When exchange occurs this forms recombinant chromatids, with genes being exchanged between chromatids.
The genes being exchanged may be different alleles of the same gene, meaning the combination of alleles on the recombinant chromatids will be different from the allele combination on either the original chromatids (Figure 4).
Genetic variation arises from these new combinations of alleles - the sister chromatids are no longer identical.
Telophase 1:
Telophase 1 is essentially the same as telophase in mitosis.
The chromosomes assemble at each pole and the nuclear membrane reforms.
Chromosomes uncoil.
The cell undergoes cytokinesis and divides into two cells.
The reduction of chromosome number from diploid to haploid is complete.
Meiosis II
Prophase 2:
In prophase 2 the chromosomes, which still consist of two chromatids, condense and become visible again.
The nuclear envelope breaks down and spindle formation begins.
Metaphase 2
Metaphase 2 differs from metaphase 1, as the individual chromosomes assemble on the metaphase plate, as in metaphase in mitosis.
Due to crossing over, the chromatids are no longer identical so there is independent assortment again and more genetic variation produced in metaphase .
Anaphase 2:
Unlike anaphase 1, anaphase 2 results in the chromatids of the individual chromosomes being pulled to opposite poles after division of the centromeres - the same as in anaphase of mitosis.
Telophase 2:
The chromatids assemble at the poles at telophase 2 as in telophase of mitosis. The chromosomes uncoil and form chromatin again.
The nuclear envelope reforms and the nucleolus becomes visible.
Cytokinesis results in division of the cells forming four daughter cells in total.
The cells will be haploid due to the reduction division.
They will also be genetically different from each other, and from the parent cell, due to the processes of crossing over and independent assortment.
crossing over
independent assortment
Erythrocytes or red blood cells:
have a flattened biconcave shape, which increases their surface area to volume ratio.
This is essential to their role of transporting oxygen around the body.
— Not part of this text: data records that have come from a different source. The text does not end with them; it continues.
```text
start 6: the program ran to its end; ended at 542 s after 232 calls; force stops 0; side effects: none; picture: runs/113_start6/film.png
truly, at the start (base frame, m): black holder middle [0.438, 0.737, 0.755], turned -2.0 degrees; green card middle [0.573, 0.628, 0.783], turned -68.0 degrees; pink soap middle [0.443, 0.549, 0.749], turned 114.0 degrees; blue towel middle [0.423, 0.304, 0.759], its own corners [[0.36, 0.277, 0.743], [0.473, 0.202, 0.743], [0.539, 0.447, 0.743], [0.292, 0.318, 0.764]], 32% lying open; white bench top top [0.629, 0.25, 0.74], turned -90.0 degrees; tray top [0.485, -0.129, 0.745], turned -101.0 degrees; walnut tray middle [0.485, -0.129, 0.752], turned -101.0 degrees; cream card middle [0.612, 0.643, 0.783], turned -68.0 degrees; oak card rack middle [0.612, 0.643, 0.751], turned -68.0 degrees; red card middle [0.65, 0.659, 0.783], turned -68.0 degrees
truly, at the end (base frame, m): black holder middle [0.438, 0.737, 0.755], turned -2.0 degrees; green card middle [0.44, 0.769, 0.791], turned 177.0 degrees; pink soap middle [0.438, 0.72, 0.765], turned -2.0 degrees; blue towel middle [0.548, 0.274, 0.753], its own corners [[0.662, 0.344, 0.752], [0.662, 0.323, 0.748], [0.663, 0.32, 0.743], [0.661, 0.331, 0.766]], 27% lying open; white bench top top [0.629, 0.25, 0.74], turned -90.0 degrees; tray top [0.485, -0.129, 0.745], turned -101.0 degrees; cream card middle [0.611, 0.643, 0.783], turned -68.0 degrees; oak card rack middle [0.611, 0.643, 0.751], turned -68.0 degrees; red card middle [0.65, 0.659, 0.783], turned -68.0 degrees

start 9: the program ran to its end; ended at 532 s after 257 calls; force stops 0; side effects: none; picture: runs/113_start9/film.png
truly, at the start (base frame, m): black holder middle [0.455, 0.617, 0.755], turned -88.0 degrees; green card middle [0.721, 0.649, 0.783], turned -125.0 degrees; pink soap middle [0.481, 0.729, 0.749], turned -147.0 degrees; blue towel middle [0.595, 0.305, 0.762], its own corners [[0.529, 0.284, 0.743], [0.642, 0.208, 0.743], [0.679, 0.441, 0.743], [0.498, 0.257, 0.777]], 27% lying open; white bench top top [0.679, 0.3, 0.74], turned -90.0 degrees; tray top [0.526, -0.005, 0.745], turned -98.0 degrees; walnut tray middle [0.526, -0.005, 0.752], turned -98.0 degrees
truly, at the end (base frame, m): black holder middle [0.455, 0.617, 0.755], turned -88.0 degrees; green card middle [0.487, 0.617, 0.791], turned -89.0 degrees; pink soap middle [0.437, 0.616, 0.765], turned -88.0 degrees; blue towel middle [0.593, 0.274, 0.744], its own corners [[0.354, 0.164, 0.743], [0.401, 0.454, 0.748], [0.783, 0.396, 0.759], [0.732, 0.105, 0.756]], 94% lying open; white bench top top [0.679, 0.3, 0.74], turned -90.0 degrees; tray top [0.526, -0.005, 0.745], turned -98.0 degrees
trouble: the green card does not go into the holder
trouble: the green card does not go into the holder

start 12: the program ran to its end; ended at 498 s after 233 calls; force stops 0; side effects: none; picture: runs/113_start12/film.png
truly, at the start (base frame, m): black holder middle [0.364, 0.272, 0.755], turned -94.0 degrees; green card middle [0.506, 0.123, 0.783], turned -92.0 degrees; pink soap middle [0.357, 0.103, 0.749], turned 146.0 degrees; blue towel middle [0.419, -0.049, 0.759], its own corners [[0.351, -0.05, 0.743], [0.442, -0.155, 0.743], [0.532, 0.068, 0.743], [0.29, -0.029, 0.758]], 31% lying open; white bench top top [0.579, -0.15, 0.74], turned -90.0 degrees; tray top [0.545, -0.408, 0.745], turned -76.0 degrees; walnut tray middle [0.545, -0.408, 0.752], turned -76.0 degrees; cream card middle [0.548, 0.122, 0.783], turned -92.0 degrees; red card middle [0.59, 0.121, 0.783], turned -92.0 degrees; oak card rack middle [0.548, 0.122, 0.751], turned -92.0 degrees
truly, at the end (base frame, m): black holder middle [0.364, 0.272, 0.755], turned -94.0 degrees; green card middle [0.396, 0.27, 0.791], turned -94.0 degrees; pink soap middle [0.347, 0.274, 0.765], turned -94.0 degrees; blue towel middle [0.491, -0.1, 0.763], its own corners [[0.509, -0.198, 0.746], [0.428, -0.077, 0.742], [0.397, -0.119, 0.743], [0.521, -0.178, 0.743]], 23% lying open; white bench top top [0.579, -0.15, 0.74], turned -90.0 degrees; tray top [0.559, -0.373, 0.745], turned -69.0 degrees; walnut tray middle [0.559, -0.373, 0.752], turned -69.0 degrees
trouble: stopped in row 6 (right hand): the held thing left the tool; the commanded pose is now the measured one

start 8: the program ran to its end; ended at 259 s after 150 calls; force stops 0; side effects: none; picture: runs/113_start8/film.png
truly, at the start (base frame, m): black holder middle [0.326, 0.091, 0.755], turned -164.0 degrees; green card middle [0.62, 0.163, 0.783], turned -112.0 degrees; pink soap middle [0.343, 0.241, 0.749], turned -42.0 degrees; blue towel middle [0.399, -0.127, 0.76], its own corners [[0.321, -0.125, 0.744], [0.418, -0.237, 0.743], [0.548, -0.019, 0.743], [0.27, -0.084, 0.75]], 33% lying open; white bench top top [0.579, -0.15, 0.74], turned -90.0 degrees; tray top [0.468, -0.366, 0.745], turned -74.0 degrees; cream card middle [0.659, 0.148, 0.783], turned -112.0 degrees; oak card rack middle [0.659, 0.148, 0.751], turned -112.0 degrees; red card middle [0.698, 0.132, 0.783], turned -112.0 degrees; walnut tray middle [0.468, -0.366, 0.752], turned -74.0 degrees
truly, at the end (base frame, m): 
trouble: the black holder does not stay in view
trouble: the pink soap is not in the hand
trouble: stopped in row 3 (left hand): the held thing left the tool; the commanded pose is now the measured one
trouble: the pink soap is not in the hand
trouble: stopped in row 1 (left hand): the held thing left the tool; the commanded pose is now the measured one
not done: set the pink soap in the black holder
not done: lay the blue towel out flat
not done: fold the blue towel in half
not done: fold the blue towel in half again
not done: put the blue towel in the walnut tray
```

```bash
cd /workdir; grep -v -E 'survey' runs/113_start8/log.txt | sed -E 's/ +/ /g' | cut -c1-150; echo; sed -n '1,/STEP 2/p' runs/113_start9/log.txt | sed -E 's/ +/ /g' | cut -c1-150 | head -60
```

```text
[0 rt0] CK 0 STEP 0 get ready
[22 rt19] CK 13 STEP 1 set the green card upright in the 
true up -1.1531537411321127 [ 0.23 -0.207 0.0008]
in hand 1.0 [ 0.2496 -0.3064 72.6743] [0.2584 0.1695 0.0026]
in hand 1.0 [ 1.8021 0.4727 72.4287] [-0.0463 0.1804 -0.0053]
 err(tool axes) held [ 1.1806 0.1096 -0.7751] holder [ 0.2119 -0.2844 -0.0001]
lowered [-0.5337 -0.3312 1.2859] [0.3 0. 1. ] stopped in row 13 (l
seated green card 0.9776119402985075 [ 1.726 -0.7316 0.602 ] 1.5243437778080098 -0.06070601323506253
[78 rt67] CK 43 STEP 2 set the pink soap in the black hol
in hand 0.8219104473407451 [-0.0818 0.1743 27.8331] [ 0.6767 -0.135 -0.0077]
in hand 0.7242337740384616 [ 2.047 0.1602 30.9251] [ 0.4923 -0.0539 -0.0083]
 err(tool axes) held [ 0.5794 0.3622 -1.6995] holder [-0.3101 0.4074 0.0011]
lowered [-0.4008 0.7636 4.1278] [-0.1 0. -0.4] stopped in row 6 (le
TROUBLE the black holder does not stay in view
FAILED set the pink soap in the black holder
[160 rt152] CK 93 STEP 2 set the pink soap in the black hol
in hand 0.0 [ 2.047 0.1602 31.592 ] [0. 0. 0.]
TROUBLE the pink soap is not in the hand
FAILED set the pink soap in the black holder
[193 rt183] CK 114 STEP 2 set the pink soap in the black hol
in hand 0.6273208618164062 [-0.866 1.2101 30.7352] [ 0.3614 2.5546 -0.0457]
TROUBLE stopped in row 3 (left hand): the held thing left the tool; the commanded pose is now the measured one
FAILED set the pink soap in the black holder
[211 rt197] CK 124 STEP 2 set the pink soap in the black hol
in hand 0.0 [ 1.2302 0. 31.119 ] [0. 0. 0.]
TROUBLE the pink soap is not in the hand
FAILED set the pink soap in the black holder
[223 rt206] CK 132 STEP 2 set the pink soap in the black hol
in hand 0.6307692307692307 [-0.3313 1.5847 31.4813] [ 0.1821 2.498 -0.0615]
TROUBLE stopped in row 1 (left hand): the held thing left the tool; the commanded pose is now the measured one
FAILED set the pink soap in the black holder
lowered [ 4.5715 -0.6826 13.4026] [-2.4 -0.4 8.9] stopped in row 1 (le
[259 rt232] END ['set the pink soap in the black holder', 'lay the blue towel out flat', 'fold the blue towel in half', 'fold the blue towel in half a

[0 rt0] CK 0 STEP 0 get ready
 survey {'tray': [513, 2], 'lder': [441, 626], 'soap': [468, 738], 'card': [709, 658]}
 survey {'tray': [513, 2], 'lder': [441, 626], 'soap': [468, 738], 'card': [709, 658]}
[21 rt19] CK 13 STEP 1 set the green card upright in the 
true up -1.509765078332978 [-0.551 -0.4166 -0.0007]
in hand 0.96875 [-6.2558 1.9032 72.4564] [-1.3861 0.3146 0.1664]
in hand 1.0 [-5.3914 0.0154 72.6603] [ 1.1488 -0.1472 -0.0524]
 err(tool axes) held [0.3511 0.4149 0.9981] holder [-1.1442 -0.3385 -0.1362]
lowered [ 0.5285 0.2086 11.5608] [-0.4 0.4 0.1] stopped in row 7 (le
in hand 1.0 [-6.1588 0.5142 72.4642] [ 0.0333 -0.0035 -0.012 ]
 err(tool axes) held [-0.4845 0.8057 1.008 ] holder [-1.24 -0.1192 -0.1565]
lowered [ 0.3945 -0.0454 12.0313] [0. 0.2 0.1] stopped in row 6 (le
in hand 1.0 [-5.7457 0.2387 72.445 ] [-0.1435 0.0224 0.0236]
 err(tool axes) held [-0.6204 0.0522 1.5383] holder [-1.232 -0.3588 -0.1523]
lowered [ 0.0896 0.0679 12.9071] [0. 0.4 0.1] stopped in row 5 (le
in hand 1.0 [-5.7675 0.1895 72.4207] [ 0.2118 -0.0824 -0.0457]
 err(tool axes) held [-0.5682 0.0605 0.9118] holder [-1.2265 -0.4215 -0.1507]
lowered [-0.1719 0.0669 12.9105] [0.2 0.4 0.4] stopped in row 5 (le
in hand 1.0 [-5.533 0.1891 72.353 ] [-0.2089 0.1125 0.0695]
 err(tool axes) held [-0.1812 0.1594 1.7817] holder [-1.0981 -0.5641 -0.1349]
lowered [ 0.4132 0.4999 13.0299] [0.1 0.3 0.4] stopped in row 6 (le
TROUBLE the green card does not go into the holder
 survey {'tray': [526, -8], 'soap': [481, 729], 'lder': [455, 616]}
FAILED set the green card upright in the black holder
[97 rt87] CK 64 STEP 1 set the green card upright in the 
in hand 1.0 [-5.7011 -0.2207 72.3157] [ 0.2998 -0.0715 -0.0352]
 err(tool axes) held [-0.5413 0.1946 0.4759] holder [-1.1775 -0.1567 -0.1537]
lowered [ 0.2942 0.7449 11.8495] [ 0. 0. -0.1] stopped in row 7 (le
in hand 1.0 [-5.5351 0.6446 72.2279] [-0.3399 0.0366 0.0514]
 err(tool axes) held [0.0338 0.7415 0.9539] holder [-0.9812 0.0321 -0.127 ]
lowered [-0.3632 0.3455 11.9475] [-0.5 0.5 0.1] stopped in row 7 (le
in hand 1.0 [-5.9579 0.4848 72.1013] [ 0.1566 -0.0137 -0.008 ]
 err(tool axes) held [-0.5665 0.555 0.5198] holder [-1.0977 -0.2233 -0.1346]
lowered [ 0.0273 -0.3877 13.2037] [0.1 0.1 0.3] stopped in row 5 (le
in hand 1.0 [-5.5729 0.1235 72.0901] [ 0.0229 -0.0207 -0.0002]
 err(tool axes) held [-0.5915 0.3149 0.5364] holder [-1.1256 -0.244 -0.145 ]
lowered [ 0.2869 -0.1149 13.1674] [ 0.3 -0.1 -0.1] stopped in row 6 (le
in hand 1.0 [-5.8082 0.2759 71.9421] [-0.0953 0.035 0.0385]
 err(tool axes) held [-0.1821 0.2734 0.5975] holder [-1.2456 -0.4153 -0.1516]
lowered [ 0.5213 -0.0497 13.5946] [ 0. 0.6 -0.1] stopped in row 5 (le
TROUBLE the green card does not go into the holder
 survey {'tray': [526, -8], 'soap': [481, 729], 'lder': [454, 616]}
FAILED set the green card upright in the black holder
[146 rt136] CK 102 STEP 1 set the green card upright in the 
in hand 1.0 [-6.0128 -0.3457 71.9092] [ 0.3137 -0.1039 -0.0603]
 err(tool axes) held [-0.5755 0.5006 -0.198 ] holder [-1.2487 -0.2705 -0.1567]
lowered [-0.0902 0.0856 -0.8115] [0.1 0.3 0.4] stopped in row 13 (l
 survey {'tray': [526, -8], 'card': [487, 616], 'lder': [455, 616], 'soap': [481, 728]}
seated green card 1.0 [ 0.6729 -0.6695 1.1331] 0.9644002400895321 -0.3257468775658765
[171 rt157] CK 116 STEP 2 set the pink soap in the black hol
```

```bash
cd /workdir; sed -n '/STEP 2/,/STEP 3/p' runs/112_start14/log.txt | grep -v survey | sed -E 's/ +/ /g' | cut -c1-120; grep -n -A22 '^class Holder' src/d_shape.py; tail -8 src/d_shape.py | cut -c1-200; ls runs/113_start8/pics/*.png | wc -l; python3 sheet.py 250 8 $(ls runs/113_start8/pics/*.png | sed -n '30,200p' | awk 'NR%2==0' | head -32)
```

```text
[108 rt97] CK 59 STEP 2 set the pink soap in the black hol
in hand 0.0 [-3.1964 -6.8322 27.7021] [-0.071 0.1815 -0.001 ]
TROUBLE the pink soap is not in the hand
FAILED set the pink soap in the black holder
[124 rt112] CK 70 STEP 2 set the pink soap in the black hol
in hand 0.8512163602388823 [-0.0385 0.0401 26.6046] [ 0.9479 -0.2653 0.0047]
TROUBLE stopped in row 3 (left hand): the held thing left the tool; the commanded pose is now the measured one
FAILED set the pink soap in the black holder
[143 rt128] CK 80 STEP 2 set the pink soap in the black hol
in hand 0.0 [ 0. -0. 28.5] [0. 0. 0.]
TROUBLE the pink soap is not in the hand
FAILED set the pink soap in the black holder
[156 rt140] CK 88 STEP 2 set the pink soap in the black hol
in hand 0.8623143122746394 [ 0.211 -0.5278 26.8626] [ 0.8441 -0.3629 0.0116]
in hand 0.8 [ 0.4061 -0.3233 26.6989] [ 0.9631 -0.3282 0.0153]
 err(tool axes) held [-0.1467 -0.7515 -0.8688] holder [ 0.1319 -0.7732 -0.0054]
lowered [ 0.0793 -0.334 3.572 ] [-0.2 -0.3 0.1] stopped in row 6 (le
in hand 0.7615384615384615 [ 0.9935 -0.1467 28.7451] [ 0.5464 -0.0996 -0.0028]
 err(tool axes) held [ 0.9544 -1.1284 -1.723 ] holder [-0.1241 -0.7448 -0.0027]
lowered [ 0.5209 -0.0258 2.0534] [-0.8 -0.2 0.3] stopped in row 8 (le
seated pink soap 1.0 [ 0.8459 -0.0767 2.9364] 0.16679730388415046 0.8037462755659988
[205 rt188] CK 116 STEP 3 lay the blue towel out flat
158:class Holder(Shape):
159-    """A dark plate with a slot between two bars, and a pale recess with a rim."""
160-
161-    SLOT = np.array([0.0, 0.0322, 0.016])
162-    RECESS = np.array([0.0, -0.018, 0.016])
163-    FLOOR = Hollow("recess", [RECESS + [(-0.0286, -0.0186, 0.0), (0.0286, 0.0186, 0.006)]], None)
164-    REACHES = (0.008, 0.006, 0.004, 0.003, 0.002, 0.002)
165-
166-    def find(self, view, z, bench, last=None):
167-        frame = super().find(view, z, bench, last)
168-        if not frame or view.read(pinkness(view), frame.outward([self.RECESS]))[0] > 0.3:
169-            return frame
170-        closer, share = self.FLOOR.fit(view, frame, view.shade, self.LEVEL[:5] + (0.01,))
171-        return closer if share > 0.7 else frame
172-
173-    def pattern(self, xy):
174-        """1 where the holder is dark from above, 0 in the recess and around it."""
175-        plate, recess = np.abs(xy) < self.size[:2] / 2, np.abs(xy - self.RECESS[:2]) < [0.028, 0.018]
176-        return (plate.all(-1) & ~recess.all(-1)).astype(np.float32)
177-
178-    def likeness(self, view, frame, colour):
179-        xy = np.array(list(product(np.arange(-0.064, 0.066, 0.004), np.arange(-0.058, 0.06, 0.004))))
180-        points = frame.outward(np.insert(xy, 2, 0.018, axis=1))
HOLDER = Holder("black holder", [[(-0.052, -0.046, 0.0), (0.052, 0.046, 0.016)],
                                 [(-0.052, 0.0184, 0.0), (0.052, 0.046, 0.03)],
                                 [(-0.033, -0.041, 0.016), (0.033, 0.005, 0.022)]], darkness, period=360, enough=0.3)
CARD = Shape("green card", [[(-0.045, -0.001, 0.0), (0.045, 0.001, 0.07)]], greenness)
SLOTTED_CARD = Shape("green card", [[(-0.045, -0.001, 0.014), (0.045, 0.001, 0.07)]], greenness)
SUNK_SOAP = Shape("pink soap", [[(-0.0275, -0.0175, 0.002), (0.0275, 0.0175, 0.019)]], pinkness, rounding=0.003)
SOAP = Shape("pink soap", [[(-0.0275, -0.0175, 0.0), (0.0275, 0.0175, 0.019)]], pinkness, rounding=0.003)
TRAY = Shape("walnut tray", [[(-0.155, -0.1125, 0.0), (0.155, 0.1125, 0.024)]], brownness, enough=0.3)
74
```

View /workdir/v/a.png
In mammals these cells do not have nuclei or many other organelles, which increases the space available for haemoglobin, the molecule that carries oxygen.
They are also flexible so that they are able to squeeze through narrow capillaries.
Neutrophils:
a type of white blood cell
play an essential role in the immune system:
They have a characteristic multi-lobed nucleus, which makes it easier for them to squeeze through small gaps to get to the site of infections.
The granular cytoplasm contains many lysosomes that contain enzymes used to attack pathogens.
Sperm cells:
are male gametes
Their function is to deliver genetic information to the female gamete, the ovum (or egg).
Sperms have a tail or flagellum, so they are capable of movement and contain many mitochondria to supply the energy needed to swim.
The acrosome on the head of the sperm contains digestive enzymes, which are released to digest the protective layers around the ovum and allow the sperm to penetrate, leading to fertilisation.
Specialised plant cells:
Palisade cells:
present in the mesophyll, contain chloroplasts to absorb large amounts of light for photosynthesis.
The cells are rectangular box shapes, which can be closely packed to form a continuous layer.
They have thin cell walls, increasing the rate of diffusion of carbon dioxide.
They have a large vacuole to maintain turgor pressure.
Chloroplasts can move within the cytoplasm in order to absorb more light.
Root hair cells:
present at the surfaces of roots near the growing tips, have long extensions called root hairs, which increase the surface area of the cell.
This maximises the uptake of water and minerals from the soil.
guard cells:
Pairs of guard cells on the surfaces of leaves form small openings called stomata.
These are necessary for carbon dioxide to enter plants for photosynthesis.
When guard cells lose water and become less swollen as a result of osmotic forces, they change shape and the stoma closes to prevent further water loss from the plant.
The cell wall of a guard cell is thicker on one side so the cell does not change shape symmetrically as its volume changes.